For years, burnout has been framed as a time-management issue.
Too many meetings.
Too many emails.
Too many responsibilities.
But after working with corporate leaders, medical professionals, entrepreneurs, and high-
performing women for decades, I can say this with clinical clarity: Burnout is not primarily a
workload problem.
It is a safety problem. When the nervous system does not feel safe for prolonged periods, the
body eventually shuts down performance to preserve survival. That shutdown is what we
label “burnout.”
The Nervous System at Work: A Polyvagal Lens
Stephen Porges, founder of Polyvagal Theory, reframed how we understand stress. His work
shows that the autonomic nervous system is constantly scanning for cues of safety or threat a
process called neuroception. In corporate environments, this scan is happening every second.
The body is asking:
● Am I respected here?
● Am I protected here?
● Am I predictable here?
● Can I make a mistake here without being shamed?
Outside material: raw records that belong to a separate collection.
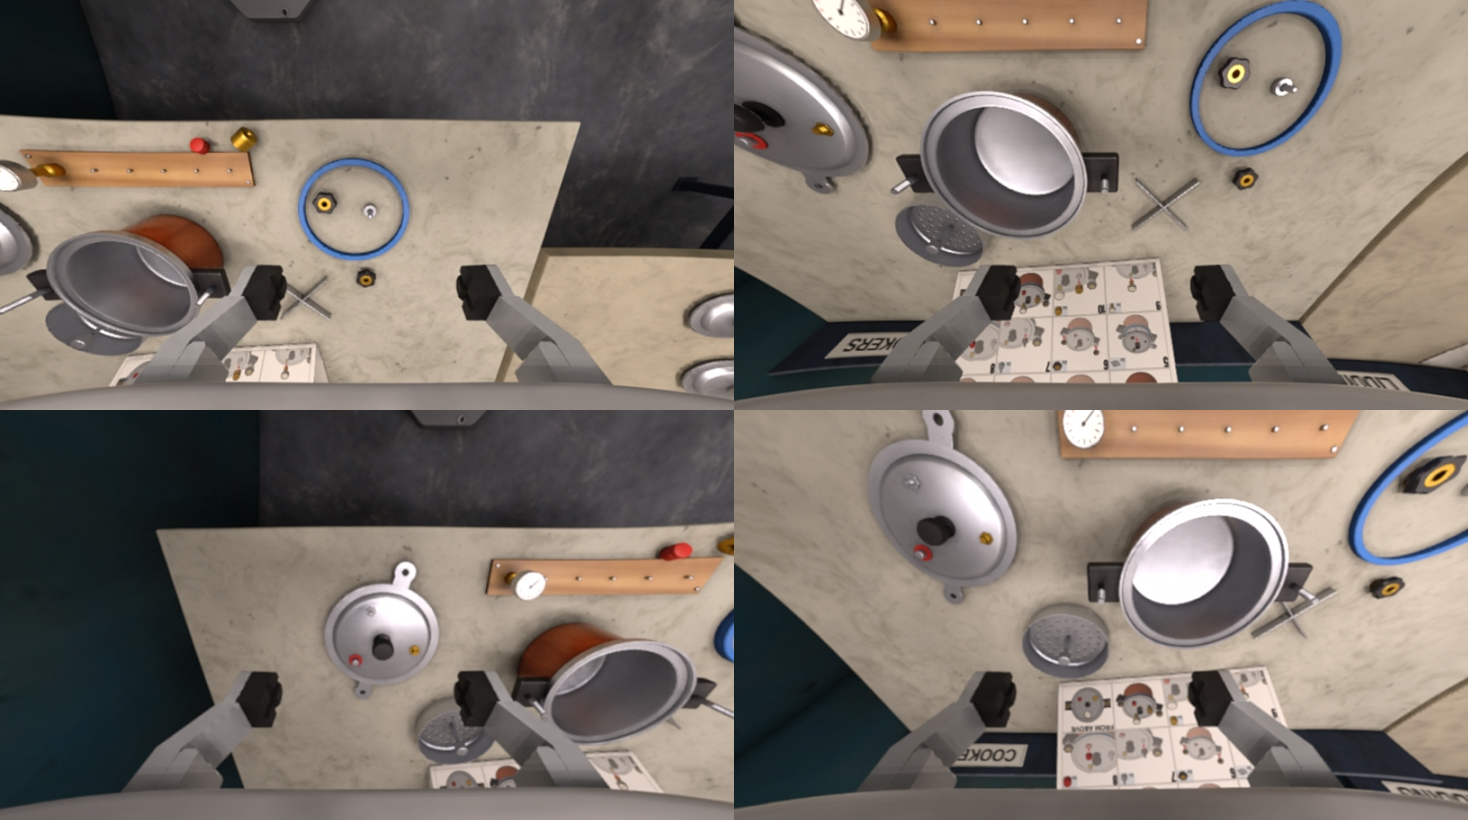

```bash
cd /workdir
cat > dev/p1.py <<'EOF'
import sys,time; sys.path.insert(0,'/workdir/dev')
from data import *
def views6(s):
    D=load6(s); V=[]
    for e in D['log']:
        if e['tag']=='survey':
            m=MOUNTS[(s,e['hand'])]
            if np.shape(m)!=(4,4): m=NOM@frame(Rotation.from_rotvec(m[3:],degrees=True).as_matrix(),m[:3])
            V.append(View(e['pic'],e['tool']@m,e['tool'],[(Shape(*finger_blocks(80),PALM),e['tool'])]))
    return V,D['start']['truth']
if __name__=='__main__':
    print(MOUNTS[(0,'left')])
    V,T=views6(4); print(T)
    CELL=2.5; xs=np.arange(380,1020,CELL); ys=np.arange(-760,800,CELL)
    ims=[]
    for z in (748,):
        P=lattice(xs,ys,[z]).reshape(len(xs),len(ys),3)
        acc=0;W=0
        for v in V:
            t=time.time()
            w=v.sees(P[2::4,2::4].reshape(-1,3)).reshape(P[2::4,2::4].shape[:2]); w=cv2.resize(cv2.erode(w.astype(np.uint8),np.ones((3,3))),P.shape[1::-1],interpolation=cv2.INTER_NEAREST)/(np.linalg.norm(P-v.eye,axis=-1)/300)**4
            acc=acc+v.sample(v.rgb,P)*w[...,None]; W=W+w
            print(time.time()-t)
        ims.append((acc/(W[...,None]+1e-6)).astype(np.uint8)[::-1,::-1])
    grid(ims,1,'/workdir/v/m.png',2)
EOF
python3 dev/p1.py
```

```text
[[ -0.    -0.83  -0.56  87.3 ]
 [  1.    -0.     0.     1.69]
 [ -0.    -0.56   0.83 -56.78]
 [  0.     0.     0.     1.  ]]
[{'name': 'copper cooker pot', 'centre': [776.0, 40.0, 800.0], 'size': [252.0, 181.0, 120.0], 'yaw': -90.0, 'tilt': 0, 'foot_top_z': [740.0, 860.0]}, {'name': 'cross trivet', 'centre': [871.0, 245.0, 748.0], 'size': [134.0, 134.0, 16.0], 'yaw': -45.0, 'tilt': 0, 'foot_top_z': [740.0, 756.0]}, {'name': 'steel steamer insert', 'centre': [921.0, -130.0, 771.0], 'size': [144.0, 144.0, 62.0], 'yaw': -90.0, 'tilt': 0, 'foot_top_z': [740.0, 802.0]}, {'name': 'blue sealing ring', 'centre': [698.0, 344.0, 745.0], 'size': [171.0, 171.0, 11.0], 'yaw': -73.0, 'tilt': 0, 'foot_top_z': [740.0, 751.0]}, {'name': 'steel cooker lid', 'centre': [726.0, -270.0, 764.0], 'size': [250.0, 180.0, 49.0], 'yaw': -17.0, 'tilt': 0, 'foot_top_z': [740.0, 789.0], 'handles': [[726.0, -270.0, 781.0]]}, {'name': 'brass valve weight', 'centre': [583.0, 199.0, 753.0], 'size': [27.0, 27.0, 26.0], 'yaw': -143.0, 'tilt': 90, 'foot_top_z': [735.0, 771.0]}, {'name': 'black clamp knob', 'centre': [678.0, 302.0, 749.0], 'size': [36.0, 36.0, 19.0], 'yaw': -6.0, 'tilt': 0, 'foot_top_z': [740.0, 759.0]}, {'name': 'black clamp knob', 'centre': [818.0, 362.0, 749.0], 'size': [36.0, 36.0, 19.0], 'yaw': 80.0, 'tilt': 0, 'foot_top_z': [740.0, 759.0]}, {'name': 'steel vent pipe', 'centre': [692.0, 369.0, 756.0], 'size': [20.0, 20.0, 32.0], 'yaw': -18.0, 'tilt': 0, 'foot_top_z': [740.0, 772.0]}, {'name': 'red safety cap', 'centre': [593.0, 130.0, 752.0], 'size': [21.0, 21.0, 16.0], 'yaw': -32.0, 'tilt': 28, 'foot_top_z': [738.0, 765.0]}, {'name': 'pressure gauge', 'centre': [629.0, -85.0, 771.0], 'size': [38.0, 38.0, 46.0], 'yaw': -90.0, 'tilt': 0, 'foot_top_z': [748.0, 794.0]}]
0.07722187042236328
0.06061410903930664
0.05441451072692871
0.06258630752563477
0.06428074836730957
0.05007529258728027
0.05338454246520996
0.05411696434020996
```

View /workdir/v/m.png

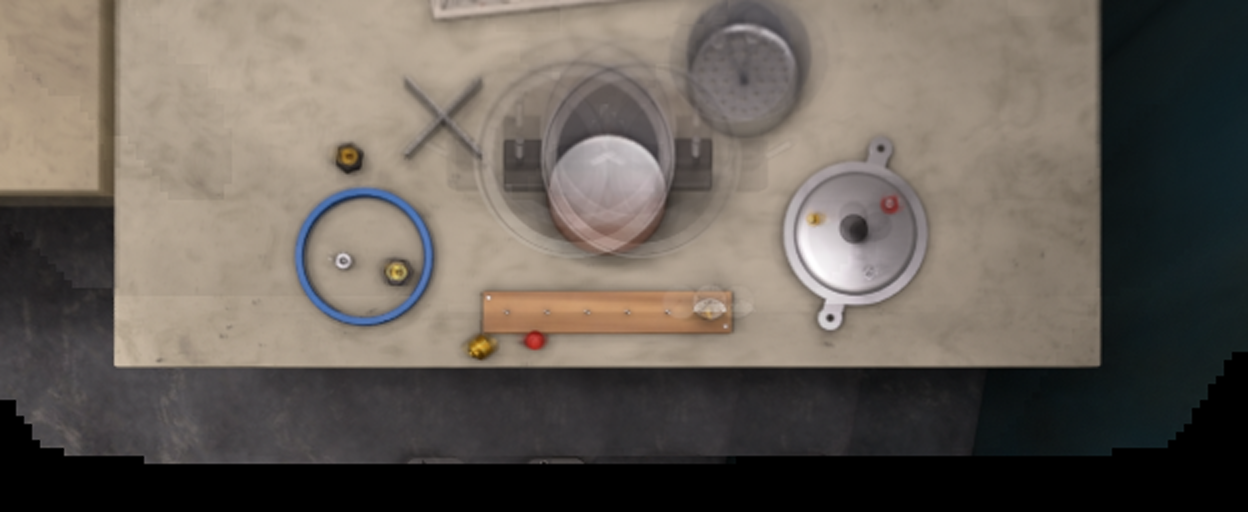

If the answer is “no,” even subtly, the sympathetic system activates: vigilance, anxiety,
overwork, hyper-responsibility. If the threat persists, the system eventually collapses into
dorsal shutdown: disengagement, fatigue, apathy, cynicism. That is burnout physiology.
Not weakness.
Not laziness.
Not lack of resilience.Prolonged unsafety.
Invisible Threat Cues in Corporate Culture
Leaders often believe they are fostering high performance while inadvertently creating
chronic threat signals.
Here are the invisible cues that dysregulate teams:
1. Unpredictability
● Frequent strategic pivots without explanation.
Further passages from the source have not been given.